ZONAUTARA.com — Banjir yang melanda empat desa di Kecamatan Bolaang, Kabupaten Bolaang Mongondow, pada Rabu, 28 Mei 2026, menyisakan lumpur dan material kayu di permukiman warga.
Desa yang terdampak yakni Komangaan, Solimandungan Baru, Solimandungan I, dan Solimandungan II, dengan kondisi terparah terjadi di Solimandungan II.
Sedikitnya 125 rumah di Solimandungan II terdampak banjir yang mulai terjadi sekitar pukul 16.00 Wita.
Arus air datang dari kawasan pegunungan dan meluap melalui Sungai Botuk yang berhulu di wilayah perkebunan Gunung Botuk.
Material yang terbawa arus tidak hanya lumpur, tetapi juga batang kelapa, pohon pisang, dan potongan kayu berukuran besar yang masuk hingga ke dalam rumah warga.
Min Mokoginta (46), warga Solimandungan II, mengatakan kondisi tersebut baru pertama kali terjadi di wilayahnya. Menurut dia, sebelumnya Sungai Botuk tidak pernah meluap hingga membawa potongan kayu ke permukiman.
“Saat itu sudah mulai pembagian daging,” kata Min di Solimandungan II, Kamis, (24/5/2026).
Ia mengatakan warga sempat panik ketika air datang secara tiba-tiba. Orang-orang yang berada di langsung berhamburan menyelamatkan diri saat arus mulai memasuki rumah-rumah warga.
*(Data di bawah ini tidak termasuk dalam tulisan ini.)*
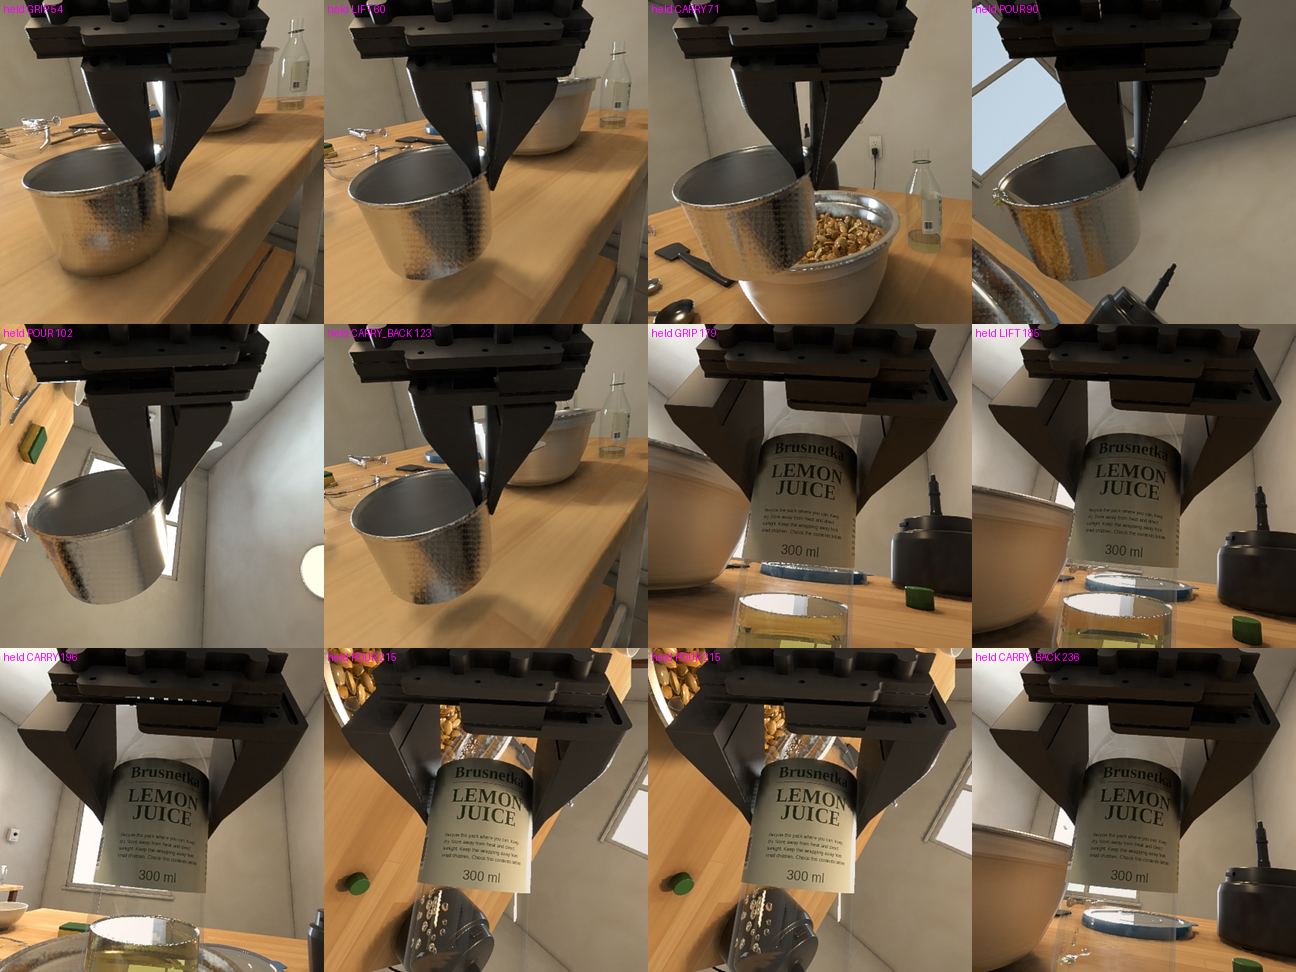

Hingga saat ini, banyak rumah masih dipenuhi lumpur dan kayu yang terbawa banjir. Warga terlihat membersihkan rumah dan lingkungan sekitar secara gotong royong.
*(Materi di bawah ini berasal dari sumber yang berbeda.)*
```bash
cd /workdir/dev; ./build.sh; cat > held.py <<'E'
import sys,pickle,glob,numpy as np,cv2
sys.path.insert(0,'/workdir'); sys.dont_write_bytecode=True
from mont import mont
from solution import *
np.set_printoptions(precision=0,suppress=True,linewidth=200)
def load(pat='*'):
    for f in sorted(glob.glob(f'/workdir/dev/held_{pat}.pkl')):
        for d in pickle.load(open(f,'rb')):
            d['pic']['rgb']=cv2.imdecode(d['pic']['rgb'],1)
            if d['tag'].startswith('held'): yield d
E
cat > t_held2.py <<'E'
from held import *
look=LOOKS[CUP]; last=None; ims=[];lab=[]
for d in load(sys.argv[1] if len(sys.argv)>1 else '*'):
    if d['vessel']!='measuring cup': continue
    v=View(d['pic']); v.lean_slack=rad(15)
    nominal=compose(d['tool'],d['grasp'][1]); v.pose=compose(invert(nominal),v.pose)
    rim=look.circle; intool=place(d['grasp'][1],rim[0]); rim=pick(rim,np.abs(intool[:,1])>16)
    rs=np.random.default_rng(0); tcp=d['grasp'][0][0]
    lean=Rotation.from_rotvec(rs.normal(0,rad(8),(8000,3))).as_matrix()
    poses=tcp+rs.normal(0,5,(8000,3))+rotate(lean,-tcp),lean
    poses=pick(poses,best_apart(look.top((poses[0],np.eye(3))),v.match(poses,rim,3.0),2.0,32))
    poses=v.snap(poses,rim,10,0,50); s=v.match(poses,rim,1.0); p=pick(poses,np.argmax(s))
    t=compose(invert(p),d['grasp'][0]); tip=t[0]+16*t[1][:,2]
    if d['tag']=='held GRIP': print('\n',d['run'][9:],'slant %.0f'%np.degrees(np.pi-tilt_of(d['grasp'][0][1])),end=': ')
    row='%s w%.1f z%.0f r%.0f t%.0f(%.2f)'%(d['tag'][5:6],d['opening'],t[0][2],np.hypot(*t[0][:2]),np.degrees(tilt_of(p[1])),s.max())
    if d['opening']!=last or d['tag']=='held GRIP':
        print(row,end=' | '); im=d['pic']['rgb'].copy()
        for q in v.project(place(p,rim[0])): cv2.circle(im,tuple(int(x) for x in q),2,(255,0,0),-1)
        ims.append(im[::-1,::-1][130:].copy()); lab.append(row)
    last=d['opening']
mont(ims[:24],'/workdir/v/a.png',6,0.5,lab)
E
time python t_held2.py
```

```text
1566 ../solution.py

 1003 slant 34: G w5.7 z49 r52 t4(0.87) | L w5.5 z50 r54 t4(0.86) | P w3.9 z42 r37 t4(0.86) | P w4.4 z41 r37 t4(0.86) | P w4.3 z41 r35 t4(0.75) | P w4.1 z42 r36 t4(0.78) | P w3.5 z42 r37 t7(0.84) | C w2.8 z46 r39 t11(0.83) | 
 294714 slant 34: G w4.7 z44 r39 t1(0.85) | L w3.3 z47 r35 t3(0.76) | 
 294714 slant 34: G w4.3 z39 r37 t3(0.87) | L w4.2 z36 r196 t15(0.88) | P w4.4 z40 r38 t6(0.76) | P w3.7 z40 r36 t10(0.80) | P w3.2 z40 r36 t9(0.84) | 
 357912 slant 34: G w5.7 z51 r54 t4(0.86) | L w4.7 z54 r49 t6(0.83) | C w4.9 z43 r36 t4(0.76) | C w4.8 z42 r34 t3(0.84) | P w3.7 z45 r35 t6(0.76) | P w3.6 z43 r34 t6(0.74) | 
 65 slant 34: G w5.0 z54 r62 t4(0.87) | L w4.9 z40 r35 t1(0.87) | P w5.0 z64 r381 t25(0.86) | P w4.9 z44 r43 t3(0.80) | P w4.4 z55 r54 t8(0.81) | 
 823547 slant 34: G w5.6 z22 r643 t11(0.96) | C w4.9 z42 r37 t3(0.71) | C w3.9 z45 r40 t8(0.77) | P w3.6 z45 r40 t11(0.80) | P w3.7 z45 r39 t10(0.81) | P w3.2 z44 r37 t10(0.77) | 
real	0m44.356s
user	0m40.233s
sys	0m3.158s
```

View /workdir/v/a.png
Sementara itu, warga Solimandungan I, Eping Potabuga (39), mengaku rumahnya tidak terkena dampak langsung karena berada di dataran lebih tinggi. Meski demikian, ia menyaksikan rumah tetangganya dihantam arus banjir.
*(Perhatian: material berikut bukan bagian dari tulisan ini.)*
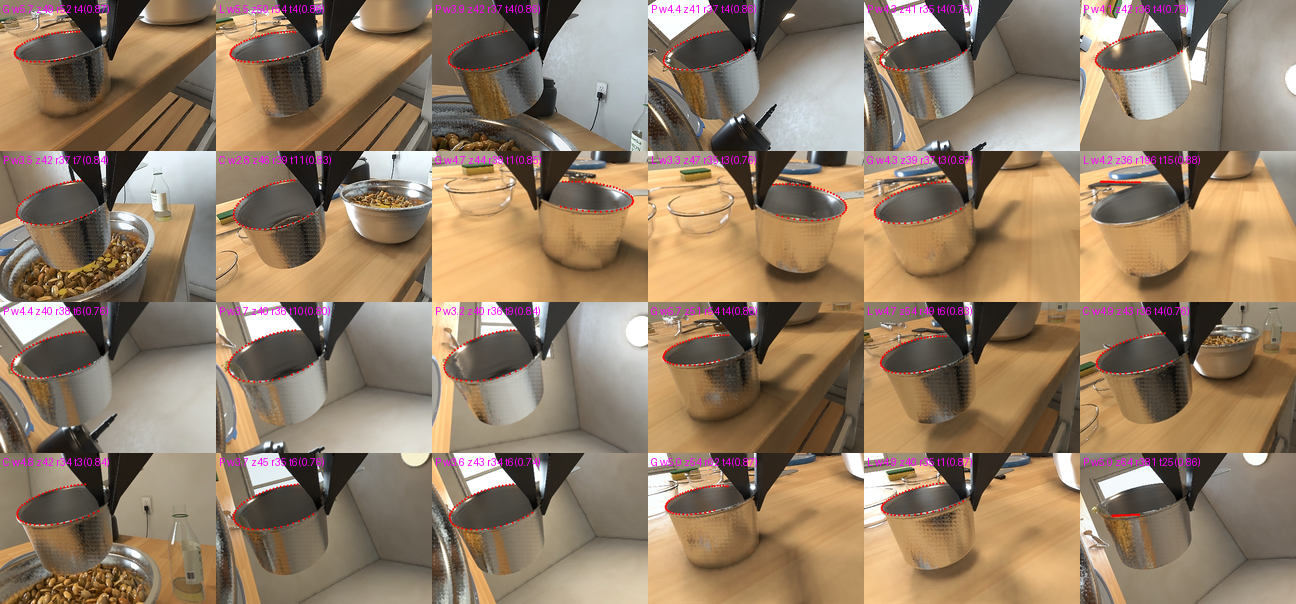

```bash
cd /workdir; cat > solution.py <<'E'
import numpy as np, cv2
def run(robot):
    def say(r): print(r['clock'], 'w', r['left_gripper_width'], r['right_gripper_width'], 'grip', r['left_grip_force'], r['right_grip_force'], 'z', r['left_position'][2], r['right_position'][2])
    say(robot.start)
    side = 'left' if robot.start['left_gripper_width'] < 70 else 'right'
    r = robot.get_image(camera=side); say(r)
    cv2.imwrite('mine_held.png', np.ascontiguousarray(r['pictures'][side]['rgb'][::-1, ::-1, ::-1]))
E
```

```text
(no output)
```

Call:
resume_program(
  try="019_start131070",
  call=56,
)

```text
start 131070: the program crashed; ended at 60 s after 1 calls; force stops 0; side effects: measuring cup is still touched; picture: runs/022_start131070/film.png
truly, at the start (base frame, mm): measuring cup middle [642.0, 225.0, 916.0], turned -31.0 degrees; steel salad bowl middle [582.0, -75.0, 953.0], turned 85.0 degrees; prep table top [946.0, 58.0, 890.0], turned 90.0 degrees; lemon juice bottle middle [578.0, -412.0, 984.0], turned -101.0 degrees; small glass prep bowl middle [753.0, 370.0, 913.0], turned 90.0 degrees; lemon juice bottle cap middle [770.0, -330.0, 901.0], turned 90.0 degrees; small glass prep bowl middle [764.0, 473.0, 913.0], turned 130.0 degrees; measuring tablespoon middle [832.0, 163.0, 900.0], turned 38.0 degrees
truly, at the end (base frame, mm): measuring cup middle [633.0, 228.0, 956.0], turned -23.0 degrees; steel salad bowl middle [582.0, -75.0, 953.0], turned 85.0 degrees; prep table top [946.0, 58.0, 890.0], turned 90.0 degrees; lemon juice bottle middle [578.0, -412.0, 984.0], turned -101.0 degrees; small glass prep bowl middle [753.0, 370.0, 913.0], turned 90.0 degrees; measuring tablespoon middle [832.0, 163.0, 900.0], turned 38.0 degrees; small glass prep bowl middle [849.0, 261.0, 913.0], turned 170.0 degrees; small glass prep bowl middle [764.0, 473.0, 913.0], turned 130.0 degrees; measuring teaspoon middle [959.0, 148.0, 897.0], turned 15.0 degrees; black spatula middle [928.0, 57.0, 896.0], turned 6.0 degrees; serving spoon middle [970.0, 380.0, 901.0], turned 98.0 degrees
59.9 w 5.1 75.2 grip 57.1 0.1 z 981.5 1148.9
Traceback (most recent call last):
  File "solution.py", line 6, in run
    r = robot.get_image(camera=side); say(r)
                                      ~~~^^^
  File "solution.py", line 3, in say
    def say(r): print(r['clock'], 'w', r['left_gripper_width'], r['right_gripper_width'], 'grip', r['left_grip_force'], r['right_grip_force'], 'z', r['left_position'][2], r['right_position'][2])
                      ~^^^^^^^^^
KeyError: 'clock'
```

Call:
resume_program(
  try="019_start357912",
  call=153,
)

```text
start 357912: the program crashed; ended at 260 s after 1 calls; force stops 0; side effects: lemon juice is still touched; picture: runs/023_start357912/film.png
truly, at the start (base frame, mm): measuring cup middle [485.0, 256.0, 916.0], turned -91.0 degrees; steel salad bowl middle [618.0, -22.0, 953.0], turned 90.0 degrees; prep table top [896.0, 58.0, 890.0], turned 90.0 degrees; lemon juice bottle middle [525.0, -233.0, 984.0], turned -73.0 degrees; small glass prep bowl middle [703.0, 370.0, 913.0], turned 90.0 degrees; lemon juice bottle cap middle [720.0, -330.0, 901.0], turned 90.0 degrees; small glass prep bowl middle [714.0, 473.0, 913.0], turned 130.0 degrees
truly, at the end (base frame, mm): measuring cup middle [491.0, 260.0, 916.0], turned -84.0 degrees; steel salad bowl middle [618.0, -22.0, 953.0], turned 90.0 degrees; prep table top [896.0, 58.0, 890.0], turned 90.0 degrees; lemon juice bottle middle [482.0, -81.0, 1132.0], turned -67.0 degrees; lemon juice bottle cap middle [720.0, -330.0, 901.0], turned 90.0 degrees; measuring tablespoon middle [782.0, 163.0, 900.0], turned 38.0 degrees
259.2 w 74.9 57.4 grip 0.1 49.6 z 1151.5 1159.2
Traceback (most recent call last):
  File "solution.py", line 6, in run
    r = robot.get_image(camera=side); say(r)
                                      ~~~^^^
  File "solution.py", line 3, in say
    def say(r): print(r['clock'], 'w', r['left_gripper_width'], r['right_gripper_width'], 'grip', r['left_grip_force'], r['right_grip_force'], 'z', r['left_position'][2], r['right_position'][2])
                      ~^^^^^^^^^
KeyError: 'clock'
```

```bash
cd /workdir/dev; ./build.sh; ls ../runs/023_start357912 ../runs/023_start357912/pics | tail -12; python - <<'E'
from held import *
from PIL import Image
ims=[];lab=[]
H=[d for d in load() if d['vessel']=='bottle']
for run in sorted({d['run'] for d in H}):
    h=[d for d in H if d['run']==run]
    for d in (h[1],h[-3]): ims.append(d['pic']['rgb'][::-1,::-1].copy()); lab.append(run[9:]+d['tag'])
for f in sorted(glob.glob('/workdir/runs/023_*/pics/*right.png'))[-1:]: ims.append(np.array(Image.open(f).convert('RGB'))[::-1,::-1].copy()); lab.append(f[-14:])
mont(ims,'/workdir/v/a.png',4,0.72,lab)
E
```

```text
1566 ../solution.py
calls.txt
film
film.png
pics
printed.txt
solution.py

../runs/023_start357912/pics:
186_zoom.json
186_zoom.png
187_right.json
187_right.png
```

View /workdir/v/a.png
“Air masuk dalam rumah, dinding dapur rusak, peralatan seperti mesin cuci terbawa,” ujar Eping.
Berdasarkan pantauan Zonautara.com, warga bersama ASN, personel TNI, dan Polri melakukan kerja bakti membersihkan lumpur dan material kayu yang menutupi akses jalan serta halaman rumah warga.
Hingga Kamis siang, proses pembersihan masih terus berlangsung di sejumlah titik terdampak.